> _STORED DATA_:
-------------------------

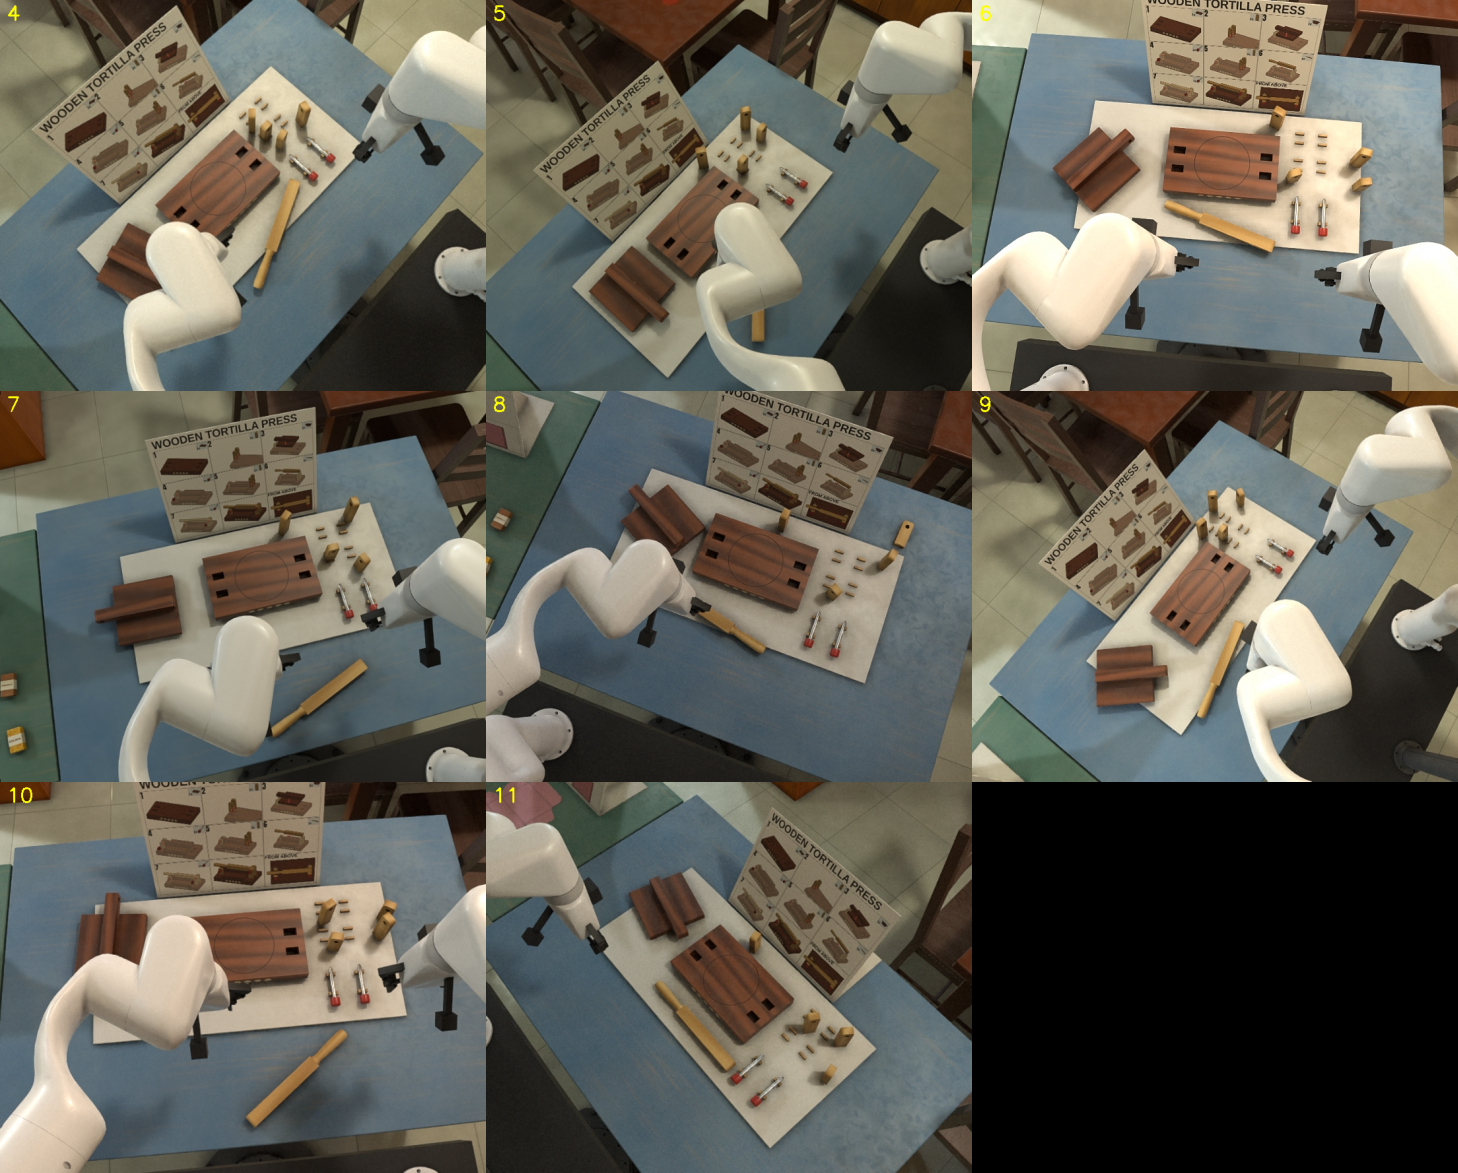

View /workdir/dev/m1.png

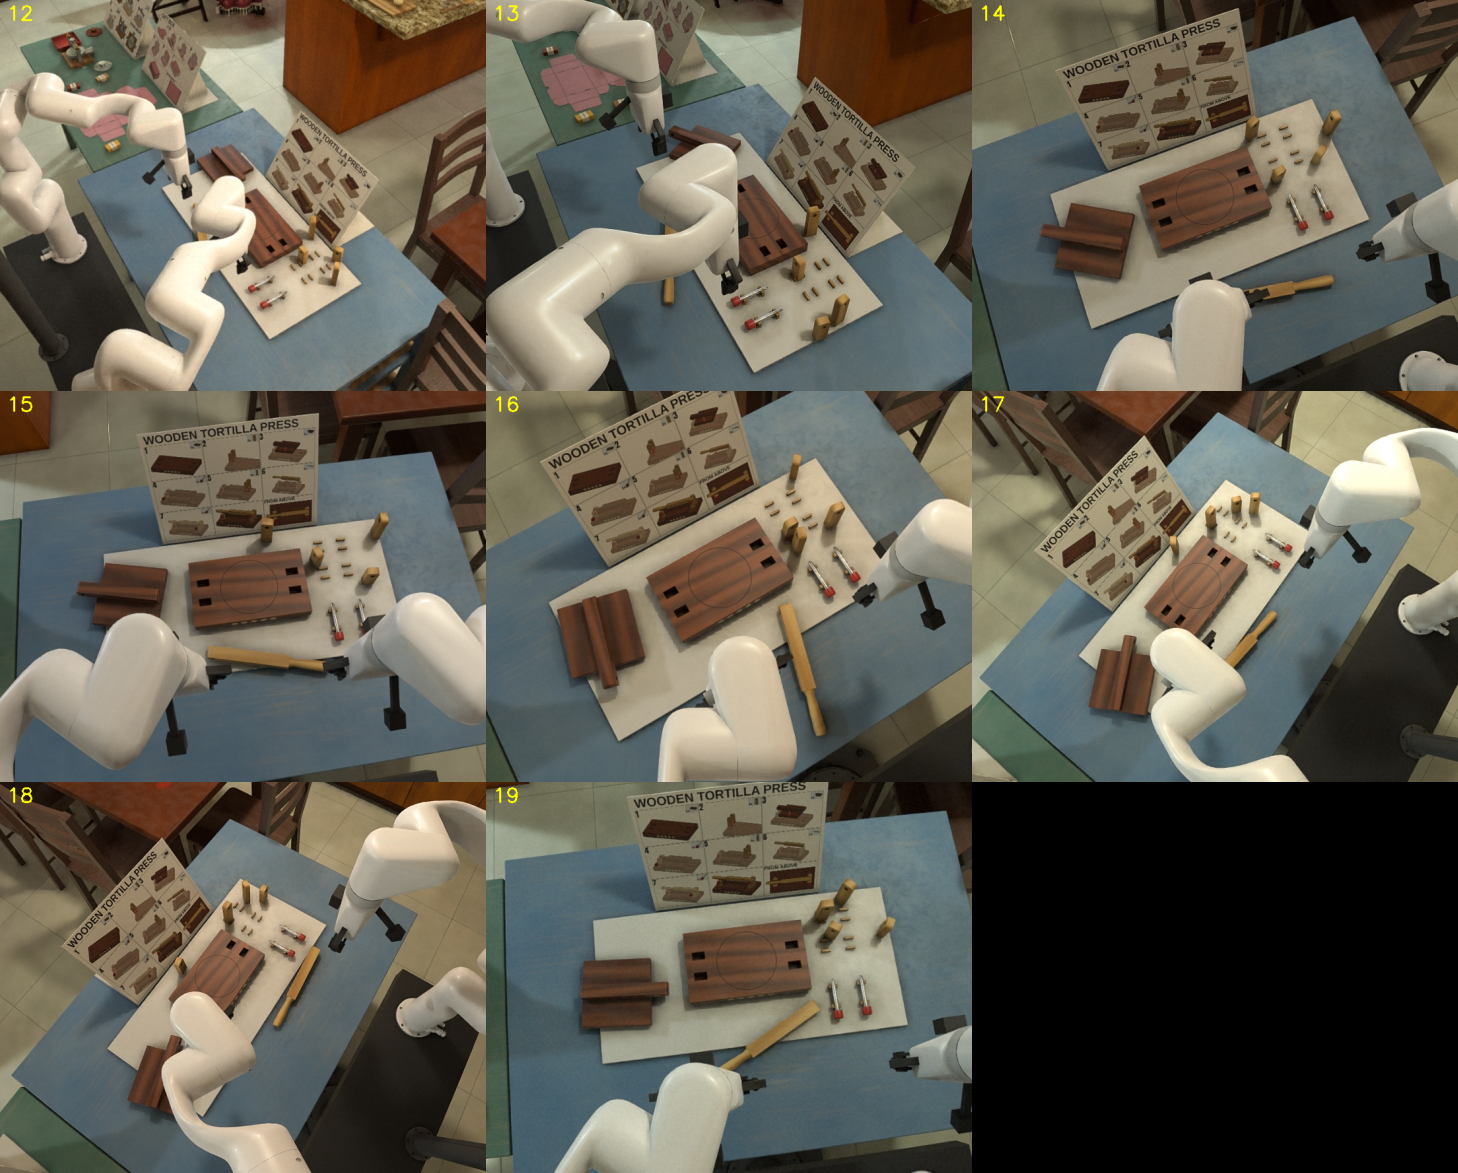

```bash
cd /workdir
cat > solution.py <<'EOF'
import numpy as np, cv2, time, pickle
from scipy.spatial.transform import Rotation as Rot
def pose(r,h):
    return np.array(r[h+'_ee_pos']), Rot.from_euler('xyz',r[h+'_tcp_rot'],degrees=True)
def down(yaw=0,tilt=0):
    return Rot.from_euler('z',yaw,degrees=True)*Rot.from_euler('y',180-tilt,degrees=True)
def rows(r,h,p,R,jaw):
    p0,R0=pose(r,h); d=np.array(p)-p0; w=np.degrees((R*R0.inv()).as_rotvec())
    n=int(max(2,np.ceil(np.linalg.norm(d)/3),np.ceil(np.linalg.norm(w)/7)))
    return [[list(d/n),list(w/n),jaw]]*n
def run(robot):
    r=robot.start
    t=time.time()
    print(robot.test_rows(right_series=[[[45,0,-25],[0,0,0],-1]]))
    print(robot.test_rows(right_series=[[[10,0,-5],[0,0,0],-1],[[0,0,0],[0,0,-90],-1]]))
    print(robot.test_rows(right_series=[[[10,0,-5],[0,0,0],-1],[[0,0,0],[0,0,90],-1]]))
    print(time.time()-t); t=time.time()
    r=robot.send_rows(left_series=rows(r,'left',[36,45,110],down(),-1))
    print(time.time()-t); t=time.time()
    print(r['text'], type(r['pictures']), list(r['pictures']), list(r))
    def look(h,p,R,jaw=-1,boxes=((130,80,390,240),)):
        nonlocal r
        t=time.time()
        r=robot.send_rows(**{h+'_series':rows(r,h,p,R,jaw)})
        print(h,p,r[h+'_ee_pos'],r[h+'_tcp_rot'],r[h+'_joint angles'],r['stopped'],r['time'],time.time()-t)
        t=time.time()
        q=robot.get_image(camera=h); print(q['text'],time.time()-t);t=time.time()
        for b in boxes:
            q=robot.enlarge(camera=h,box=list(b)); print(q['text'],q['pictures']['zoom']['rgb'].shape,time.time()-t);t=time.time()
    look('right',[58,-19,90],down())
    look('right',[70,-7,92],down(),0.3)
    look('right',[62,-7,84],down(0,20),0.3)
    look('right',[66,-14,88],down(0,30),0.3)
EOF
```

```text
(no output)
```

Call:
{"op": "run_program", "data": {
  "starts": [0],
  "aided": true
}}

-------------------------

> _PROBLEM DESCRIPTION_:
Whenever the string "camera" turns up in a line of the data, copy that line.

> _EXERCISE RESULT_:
        q=robot.get_image(camera=h); print(q['text'],time.time()-t);t=time.time()
            q=robot.enlarge(camera=h,box=list(b)); print(q['text'],q['pictures']['zoom']['rgb'].shape,time.time()-t);t=time.time()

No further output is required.